Juga, di smartphone, kamera pengukur kedalaman sering ditemukan. Ini mendefinisikan batas-batas objek untuk mengaburkan latar belakang secara efektif. Dan meskipun jaringan saraf melakukan pekerjaan yang baik dengan ini, produsen tidak ragu untuk mengambil ruang di smartphone dengan modul tambahan dan menawarkan kepada pengguna sejumlah kamera.

7. Video 8K

Smartphone baru mulai menampilkan perekaman video 8K. Setiap frame dari video semacam itu setara dengan 33 megapiksel, yang tentu saja mengesankan. Tetapi jika kita mengabstraksi dari angka, maka kita tidak mendapatkan banyak keuntungan dibandingkan merekam dalam 4K. Tapi masalah baru muncul.

Merekam video dalam 8K sangat membuang-buang memori, energi, dan sumber daya komputasi. Satu menit video ini memakan waktu sekitar 600 MB. Sensor gambar kamera memanas dan bisa gagal, sehingga produsen membatasi panjang maksimum klip tersebut hingga beberapa menit. Prosesor dipaksa untuk memproses sejumlah besar informasi secara real time, yang juga meningkatkan pemanasan dan konsumsi daya.

Mungkin kualitas luar biasa dari video ini akan membenarkan semua pengorbanan ini?

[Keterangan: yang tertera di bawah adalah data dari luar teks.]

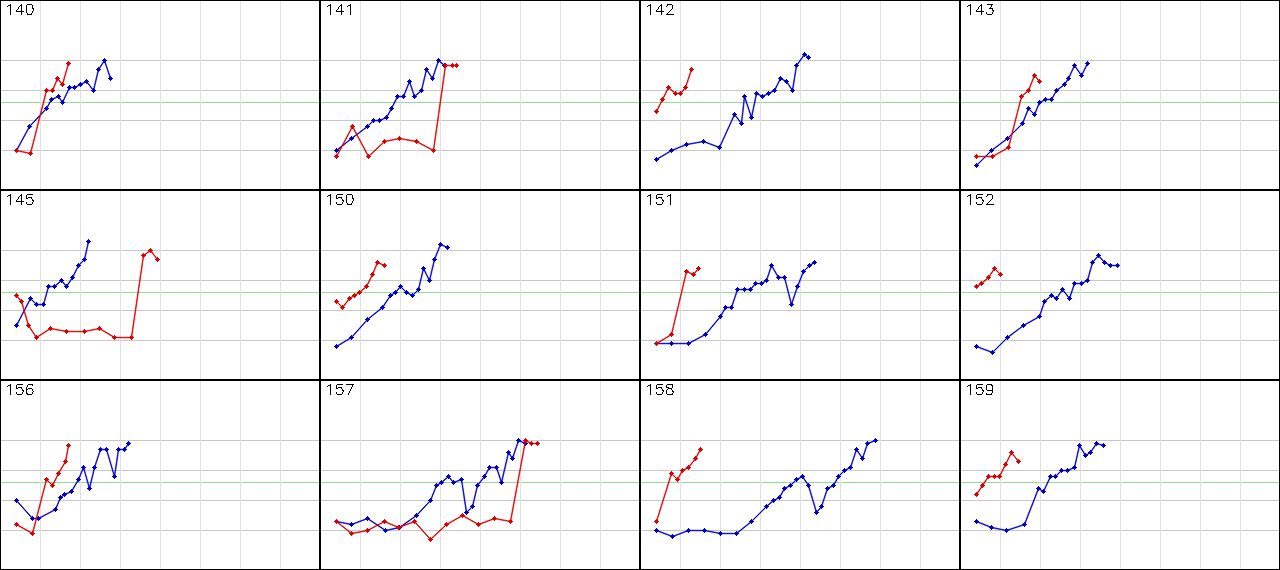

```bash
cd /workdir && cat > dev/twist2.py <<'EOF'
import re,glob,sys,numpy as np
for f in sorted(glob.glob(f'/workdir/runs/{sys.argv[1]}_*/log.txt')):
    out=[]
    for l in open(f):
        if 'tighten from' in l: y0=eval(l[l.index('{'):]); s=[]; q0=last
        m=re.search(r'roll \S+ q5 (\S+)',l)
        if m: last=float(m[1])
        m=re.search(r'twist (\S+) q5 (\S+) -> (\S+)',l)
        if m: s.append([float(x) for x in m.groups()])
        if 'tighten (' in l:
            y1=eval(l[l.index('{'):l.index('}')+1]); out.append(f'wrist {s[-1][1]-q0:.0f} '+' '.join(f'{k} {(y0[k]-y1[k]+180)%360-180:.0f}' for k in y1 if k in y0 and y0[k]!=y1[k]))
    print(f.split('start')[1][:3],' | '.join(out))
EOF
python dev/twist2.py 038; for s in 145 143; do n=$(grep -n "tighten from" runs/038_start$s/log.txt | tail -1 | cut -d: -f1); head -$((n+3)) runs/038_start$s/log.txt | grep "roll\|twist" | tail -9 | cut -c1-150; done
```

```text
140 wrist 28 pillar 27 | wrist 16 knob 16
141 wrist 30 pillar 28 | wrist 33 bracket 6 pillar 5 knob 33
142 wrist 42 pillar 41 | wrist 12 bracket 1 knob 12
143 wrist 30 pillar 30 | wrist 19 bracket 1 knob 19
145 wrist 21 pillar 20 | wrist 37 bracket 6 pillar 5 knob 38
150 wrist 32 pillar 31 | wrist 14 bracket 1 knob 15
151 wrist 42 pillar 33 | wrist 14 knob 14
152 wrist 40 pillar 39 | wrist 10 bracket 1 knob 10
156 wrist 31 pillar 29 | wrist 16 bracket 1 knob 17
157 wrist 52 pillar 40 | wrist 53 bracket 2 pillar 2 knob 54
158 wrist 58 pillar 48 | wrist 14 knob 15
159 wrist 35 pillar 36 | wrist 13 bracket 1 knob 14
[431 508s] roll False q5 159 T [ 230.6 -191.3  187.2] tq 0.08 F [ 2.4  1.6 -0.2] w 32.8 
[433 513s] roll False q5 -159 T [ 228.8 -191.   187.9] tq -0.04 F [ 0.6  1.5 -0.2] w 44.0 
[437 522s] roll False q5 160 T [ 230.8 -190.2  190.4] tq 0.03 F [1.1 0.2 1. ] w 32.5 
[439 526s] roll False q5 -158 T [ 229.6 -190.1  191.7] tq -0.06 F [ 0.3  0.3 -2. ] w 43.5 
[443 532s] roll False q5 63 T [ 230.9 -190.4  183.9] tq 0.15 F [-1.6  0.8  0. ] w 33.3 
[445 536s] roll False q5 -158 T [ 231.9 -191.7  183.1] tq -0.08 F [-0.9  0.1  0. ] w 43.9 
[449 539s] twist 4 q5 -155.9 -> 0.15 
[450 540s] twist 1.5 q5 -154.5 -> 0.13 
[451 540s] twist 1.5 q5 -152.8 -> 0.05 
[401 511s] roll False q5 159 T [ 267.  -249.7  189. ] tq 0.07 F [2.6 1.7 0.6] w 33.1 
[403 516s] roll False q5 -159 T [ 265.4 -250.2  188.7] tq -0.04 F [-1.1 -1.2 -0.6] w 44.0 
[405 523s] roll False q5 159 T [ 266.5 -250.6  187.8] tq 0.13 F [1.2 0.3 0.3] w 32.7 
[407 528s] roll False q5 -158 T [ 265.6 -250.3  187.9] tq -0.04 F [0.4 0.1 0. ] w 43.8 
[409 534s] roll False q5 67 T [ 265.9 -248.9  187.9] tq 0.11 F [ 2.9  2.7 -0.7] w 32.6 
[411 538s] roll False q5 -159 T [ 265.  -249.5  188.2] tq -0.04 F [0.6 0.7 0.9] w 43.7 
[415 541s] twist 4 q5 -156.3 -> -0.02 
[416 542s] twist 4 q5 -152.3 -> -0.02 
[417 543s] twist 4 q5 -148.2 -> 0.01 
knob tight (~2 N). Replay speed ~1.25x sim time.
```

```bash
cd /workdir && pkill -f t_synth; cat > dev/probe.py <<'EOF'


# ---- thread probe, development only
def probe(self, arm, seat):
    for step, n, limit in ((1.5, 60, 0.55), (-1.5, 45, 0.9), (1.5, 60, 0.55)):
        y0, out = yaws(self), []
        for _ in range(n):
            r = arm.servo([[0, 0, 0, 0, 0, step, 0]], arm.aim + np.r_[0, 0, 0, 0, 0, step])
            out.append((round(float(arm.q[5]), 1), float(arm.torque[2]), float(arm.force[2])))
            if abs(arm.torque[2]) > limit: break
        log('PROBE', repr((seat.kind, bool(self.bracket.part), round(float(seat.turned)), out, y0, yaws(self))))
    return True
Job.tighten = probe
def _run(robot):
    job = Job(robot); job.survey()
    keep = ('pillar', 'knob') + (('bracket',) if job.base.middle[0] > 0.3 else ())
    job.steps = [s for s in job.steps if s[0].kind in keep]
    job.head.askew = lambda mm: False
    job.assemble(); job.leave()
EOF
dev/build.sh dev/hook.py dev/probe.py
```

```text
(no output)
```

Tidak peduli bagaimana itu.

Resolusi hanyalah salah satu faktor yang mempengaruhi kualitas gambar, dan bukan yang terpenting. Kecepatan bit memainkan peran yang jauh lebih penting, yang ditentukan oleh tingkat kompresi. Misalnya, Samsung Galaxy S20 menulis video 8K pada 80 Mbps, yang tidak jauh lebih tinggi dari kecepatan 4K standar 55 Mbps (dan ini adalah peningkatan resolusi empat kali lipat). Terlebih lagi, aplikasi kamera pihak ketiga seperti Filmic Pro dapat merekam 4K pada 100Mbps.

Selain itu, hambatan pada kamera ponsel adalah optiknya, yang tidak mampu memberikan resolusi setinggi itu dengan ketajaman yang dibutuhkan. Lensa yang digunakan pada smartphone mengalami nilai difraksi yang tinggi, pembiasan dan penghamburan cahaya yang melewatinya. Jadi sejumlah besar piksel tidak punya tempat untuk menunjukkan diri.

Akhirnya, praktis tidak ada perangkat dengan layar 8K di pasaran sekarang, serta platform yang mendukung resolusi seperti itu. Oleh karena itu, Anda akan dapat mengevaluasi video yang dihasilkan hanya setelah beberapa tahun.

8.5G modem

Dengan munculnya jaringan generasi kelima, tergoda untuk membeli smartphone 5G agar dapat dengan cepat merasakan teknologi baru. Namun, tidak perlu terburu-buru: meskipun jaringan 5G komersial telah digunakan di beberapa negara, Rusia tidak terburu-buru untuk meluncurkannya.

Menambahkan situasi ambiguitas dan rentang frekuensi. Kemungkinan jaringan 5G Rusia akan digunakan dalam spektrum non-standar 4, 4–4, 99 GHz atau dalam kisaran 24, 5–29, 5 GHz. Untuk bekerja di yang terakhir, Anda memerlukan dukungan mmWave, yang tidak tersedia di semua smartphone 5G.

Setelah membeli smartphone 5G sekarang, Anda mungkin tidak akan pernah mencoba jaringan generasi berikutnya. Namun, untuk semua kasus penggunaan saat ini, ada jaringan generasi keempat yang cukup, terutama LTE Advanced.